Гарри с Гермионой отвели назад в круглую чашеобразную комнату, заковав их руки в цепи у них за спинами. Они шли в тишине, окруженные Аллегриными колдунами, облаченными в зеленые мантии, сама Аллегра возглавляла процессию, и ее платье развевалось позади нее. Несколько слезинок скатилось у Гермионы по щеке от мысли, что мужчина рядом с ней был любовью ее жизни — как же поздно они увидели это в своих отношениях — и что она прикасалась к нему и говорила с ним в последний раз.

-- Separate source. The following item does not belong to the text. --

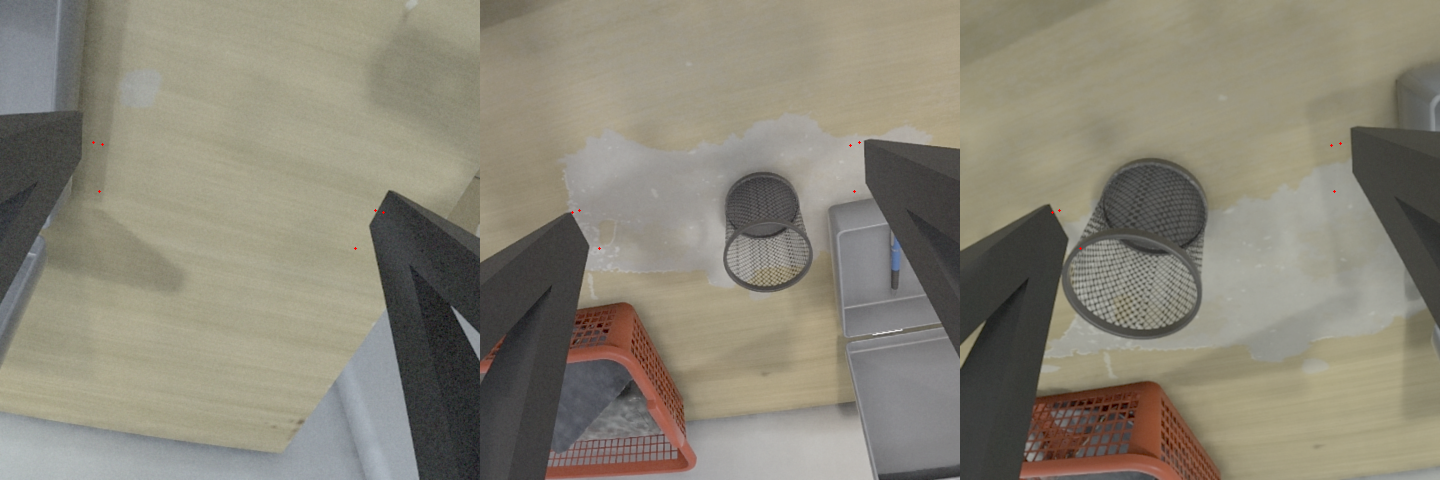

Коридор вышел в камеру для демонстрации пыток, как Квинн ее назвала. У Гермионы открылся рот, так как комната была не такой, какой она ее запомнила. Потолок исчез, или был заколдован и стал невидимым, и над ними остались только синее полуночное небо и сияющие звезды. По периметру комнаты были закреплены длинные факелы, которые горели не пламенем, а потусторонне — зелеными огнями и освещали комнату холодным жутким светом. На платформе в конце камеры находился лишь стул с цепями и крепкий подиум, на котором лежали две каменные таблички, испещренные письменами. Единственное, что она могла предположить, что это были ритуальные предметы, добытые в тайнике под Филадельфией. За подиумом стоял Сорри, сцепив руки перед собой и частично скрыв лицо капюшоном плаща. Лицами к платформе рядами стояло несколько облаченных в плащи колдунов, предположительно членов Круга и других темных волшебников.